Vorsitzender Roland Müller begann seinen Bericht mit einem Gedenken an unseren Kameraden Rudolf Strobel, der immer sehr interessiert an unseren Veranstaltungen teilnahm und auch einige Jahre als Fahnenbegleitung tätig war. Hauptaufgabe im vergangenen Jahr war die Reparatur unserer Salutkanone. Nach den Berichten von Schriftführer Manfred Jocham und Kassier Johann Strobel wurde nur noch über einen Punkt diskutiert: Da die Ausgaben für die Reparatur der Kanone und die Anschaffung neuer Kartuschen etwa 2000 Euro betragen haben, beschlossen die Mitglieder mit großer Mehrheit, dass in Zukunft nur noch das Schießen bei Beerdigungen von Vereinsmitgliedern kostenlos sein soll. Wird ein Schießen bei anderen Veranstaltungen (z.B. Geburtstag, Hochzeit) gewünscht, muss dafür bezahlt werden.
(Manfred Jocham)

Es geht voran bei der Jugend

Mit einem Sieg für Sulzschneid endete der gauinterne Jugendrundenwettkampf gegen Aitrang 1. Mit 667:658 lag sie vorn.  Laura Reichhart hatte 177 Ringe erzielt, Philipp Heering 174. Mit 164 Ringen war Beatrice Reichhart dabei, mit 153 Matthias Schmid.
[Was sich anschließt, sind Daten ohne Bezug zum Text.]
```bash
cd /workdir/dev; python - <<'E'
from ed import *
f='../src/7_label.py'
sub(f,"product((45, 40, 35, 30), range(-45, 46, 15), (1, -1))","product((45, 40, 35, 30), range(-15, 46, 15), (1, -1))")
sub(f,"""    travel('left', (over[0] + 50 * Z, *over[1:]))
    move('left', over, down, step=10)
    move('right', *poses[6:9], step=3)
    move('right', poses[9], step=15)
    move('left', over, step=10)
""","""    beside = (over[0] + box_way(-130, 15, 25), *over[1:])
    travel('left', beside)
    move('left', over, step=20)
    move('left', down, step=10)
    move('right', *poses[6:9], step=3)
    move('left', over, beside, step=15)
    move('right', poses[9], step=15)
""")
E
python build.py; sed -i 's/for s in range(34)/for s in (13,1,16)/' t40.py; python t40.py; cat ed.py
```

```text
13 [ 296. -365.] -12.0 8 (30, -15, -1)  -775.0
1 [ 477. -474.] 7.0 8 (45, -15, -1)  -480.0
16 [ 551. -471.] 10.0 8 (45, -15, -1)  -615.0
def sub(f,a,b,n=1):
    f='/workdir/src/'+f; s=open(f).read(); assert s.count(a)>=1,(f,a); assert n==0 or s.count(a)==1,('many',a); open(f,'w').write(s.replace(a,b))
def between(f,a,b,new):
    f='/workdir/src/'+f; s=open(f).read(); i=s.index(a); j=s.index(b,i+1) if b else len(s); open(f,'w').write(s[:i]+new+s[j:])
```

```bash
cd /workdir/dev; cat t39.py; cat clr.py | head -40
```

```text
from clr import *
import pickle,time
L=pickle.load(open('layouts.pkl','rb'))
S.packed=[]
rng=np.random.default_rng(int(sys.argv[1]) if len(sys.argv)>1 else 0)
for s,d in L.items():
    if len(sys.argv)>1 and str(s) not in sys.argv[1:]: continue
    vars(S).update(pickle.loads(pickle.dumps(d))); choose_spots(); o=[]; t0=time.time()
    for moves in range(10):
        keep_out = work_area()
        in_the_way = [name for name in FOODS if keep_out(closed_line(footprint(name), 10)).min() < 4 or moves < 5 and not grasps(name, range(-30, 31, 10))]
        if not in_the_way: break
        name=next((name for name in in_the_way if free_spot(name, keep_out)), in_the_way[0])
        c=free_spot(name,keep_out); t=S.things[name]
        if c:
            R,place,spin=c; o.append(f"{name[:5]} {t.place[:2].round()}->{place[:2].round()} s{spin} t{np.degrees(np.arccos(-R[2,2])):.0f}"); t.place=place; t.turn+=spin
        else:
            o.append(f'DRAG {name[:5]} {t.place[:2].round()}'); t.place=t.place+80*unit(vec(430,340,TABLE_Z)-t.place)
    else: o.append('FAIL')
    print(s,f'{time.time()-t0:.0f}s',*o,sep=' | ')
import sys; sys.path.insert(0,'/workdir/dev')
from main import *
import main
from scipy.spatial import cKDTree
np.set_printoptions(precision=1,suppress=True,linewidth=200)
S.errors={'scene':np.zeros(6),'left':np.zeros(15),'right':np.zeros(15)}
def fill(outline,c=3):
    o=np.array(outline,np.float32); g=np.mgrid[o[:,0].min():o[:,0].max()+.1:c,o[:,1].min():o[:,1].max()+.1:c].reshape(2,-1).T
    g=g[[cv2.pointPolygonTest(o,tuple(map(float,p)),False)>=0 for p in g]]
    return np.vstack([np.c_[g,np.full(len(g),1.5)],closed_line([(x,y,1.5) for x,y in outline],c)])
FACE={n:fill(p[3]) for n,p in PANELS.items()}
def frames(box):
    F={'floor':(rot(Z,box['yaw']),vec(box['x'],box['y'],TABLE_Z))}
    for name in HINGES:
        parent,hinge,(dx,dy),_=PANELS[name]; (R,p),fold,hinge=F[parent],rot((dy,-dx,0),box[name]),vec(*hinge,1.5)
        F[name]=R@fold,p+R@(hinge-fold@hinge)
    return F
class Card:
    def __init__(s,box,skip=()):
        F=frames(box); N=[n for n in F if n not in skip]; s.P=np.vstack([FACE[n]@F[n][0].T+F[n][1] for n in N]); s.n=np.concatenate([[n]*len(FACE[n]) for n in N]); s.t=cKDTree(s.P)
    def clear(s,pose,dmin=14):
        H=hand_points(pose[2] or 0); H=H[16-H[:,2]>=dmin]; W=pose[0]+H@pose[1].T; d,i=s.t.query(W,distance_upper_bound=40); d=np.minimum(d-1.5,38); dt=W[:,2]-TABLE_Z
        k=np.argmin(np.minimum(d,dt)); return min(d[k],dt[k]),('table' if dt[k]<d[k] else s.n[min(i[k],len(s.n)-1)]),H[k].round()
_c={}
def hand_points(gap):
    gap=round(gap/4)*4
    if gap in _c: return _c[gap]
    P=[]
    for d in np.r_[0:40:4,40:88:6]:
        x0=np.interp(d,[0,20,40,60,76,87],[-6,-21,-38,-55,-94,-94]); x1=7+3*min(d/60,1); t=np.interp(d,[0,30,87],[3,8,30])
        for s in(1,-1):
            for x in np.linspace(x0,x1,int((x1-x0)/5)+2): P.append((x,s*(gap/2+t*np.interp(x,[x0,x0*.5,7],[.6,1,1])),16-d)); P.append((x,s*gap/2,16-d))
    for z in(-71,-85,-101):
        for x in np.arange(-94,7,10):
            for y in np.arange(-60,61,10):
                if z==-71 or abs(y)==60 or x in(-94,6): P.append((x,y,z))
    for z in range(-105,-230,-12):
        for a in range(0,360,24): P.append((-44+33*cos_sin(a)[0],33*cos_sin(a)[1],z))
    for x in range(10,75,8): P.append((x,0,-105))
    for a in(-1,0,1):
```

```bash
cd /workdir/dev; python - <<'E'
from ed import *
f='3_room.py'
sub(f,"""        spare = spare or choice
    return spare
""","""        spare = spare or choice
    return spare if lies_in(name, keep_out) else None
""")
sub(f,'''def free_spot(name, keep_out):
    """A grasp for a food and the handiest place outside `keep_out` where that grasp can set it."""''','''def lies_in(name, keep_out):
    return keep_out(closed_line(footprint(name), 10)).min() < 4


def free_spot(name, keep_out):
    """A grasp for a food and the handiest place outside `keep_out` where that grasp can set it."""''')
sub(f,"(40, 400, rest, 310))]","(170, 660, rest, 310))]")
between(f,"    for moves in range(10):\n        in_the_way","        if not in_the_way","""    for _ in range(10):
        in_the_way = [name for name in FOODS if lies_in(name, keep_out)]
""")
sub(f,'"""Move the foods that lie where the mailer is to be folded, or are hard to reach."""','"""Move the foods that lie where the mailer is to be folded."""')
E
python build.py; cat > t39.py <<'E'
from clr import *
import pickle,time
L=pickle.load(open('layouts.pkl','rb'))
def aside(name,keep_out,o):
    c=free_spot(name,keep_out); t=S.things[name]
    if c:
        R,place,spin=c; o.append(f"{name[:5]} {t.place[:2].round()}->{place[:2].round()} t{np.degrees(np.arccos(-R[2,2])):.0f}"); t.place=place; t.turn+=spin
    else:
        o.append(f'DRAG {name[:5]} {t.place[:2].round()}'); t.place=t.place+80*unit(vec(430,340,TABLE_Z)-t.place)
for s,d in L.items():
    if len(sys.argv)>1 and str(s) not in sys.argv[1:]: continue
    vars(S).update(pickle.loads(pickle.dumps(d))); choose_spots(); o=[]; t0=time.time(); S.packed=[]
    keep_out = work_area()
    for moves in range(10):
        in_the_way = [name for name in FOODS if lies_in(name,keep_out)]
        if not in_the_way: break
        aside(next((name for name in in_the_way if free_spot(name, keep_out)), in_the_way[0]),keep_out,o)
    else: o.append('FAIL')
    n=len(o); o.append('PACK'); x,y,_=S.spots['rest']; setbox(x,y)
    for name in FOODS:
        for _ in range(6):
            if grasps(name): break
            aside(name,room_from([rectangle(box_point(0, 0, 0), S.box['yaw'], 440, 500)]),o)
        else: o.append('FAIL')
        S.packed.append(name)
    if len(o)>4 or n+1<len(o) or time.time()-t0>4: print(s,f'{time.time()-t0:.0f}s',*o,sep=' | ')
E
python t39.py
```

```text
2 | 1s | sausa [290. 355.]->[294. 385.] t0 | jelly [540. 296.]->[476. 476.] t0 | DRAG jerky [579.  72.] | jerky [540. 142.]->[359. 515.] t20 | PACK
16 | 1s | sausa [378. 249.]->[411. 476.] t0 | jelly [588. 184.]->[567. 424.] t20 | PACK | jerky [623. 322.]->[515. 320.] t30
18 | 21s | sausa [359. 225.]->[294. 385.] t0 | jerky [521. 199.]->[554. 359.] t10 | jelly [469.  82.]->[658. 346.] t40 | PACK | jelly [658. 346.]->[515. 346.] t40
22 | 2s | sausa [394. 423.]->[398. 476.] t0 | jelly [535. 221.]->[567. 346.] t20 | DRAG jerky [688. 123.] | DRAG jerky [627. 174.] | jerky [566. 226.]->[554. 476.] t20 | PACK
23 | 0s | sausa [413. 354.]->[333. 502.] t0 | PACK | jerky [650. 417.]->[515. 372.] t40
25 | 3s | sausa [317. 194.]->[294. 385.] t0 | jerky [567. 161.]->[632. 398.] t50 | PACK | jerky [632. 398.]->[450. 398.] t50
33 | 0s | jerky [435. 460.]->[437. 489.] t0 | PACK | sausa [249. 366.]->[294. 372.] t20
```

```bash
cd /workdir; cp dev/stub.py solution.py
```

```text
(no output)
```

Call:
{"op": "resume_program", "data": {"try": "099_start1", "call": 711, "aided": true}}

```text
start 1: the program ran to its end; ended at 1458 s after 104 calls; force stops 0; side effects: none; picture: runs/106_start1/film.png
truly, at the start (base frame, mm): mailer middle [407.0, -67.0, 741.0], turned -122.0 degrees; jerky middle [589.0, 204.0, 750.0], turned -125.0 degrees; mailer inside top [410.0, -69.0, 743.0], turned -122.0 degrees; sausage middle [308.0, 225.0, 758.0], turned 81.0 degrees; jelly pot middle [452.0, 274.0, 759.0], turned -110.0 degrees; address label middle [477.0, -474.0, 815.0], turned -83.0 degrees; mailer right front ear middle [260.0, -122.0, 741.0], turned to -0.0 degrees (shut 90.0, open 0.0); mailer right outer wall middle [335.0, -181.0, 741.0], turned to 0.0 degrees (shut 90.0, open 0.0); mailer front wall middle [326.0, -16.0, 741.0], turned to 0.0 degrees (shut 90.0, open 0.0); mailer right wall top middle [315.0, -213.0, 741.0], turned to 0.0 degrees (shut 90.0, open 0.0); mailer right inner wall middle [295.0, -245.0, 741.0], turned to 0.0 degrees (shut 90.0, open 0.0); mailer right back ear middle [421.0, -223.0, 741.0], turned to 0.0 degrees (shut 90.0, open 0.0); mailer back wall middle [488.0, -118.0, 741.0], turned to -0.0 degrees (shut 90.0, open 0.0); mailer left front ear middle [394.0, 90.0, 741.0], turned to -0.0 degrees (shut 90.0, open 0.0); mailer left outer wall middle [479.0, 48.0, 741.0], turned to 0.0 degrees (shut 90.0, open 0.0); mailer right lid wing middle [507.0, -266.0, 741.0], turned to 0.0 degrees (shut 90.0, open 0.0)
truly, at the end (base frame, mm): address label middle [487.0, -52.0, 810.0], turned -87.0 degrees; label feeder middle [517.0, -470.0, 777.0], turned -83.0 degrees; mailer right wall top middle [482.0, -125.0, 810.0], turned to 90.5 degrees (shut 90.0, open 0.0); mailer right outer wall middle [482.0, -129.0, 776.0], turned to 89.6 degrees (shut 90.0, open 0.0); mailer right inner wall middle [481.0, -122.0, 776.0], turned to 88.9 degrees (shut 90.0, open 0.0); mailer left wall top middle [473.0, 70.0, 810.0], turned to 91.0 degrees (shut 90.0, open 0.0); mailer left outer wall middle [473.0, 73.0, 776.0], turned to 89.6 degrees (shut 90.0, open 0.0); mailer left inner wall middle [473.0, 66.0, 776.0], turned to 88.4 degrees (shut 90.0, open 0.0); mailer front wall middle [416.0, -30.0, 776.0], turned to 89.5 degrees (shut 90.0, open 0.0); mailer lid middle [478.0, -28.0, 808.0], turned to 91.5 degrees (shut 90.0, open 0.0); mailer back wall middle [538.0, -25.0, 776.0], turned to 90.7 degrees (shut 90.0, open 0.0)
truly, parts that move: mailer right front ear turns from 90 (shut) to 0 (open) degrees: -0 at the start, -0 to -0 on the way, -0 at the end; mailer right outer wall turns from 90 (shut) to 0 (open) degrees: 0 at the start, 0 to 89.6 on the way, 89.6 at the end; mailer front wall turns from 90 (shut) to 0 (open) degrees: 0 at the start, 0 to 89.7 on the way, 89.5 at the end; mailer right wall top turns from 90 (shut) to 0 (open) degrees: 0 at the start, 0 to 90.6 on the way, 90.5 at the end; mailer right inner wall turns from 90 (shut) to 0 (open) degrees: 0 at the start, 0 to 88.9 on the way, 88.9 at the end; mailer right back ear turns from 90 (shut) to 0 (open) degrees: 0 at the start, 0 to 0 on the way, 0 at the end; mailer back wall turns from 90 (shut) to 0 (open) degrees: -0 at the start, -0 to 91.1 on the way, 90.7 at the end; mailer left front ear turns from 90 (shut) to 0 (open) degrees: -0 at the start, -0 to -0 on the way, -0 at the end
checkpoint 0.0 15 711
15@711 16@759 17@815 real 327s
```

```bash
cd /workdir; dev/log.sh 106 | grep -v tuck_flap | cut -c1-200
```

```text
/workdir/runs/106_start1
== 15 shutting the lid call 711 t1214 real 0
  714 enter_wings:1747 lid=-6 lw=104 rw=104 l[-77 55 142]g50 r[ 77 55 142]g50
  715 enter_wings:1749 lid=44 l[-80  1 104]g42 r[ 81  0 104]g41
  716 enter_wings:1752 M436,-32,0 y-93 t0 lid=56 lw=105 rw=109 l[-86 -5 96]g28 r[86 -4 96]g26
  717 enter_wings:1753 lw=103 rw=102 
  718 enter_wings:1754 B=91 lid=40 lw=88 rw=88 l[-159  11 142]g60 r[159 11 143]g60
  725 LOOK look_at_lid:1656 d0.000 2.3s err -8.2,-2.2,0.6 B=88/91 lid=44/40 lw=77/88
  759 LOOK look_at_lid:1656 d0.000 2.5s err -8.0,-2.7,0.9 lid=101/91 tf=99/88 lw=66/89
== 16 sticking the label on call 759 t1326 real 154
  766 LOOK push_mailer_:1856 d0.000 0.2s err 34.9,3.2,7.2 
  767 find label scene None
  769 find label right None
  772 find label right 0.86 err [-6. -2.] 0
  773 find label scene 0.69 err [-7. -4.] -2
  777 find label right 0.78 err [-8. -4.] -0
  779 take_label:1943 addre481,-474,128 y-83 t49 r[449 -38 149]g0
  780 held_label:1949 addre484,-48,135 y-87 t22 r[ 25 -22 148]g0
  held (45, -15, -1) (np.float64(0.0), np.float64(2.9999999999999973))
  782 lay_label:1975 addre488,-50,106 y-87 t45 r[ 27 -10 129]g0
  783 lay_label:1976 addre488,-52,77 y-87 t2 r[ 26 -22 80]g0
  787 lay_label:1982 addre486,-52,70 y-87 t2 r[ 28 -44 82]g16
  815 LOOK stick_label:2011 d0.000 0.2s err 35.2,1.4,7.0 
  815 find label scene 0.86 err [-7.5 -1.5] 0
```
Tobias Strobel erzielte 150 Ringe. (mehr)

Zweikampf an der Spitze

Magnusschützen Leuterschach III oder Kleintiroler Sulzschneid I: Zwischen diesen beiden Mannschaften entwickelt sich in der Gauoberliga Gruppe 3 ein spannender Zweikampf um die Führung. Nur ein Punkt trennt sie, nachdem die Leuterschacher mit 3:1 gegen Eggenthal I und auch die Sulzschneider mit 3:1 gegen Görisried I gewonnen haben. Bei den drei Spitzenduellen gab es keinen Zweifel am Sieg der Sulzschneider. Durch Petra Fischer (391:375 gegen Andreas Barnsteiner), Markus Erhard (379:372 gegen Thomas Guggemos) und Arthur Reichhart (373:361 gegen Wolfgang Lechleiter) war der Mannschaftserfolg schon sicher. Im vierten Duell war es richtig spannend. Aber Bernhard Hipp hatte mit 351:352 das Nachsehen gegenüber Thomas Hösle. Das machte unter dem Strich 1494:1460 Ringe für Sulzschneid. (mehr)

Ein gutes Blatt

Peter Losch gewinnt das Preisschafkopfen im Sportschützengau Kaufbeuren-Marktoberdorf. Foto: Betti Bechteler
Peter Losch gewinnt das Preisschafkopfen im Sportschützengau Kaufbeuren-Marktoberdorf. Foto: Betti Bechteler

Peter Losch hat das Preisschafkopfen im Schützengau Kaufbeuren-Marktoberdorf gewonnen. Gut, er ist für seinen Heimatverein Römerturm Aufkirch gestartet, aber er lebt mit seiner Familie in Sulzschneid. Nur damit die Verhältnisse klar sind. Er lag mit 138 Guten/Punkten vorn und erhielt damit die Wanderscheibe, die Gauschützenmeister Richard Sirch gestiftet hat. Die Verfolger waren Thomas Häring aus Huttenwang mit 121 und Hermann Holderried aus Ruderatshofen mit 95 Punkten. Die Aufkircher siegten auch in der Mannschaftswertung und ließen Huttenwang und Eggenthal hinter sich. Die 13. Auflage des Gau-Preisschafkopfens hatte eine große Schützenschar nach Eggenthal. Es war ein Treffpunkt im Schützenwesen mit 168 Schützen aus 42 Partien.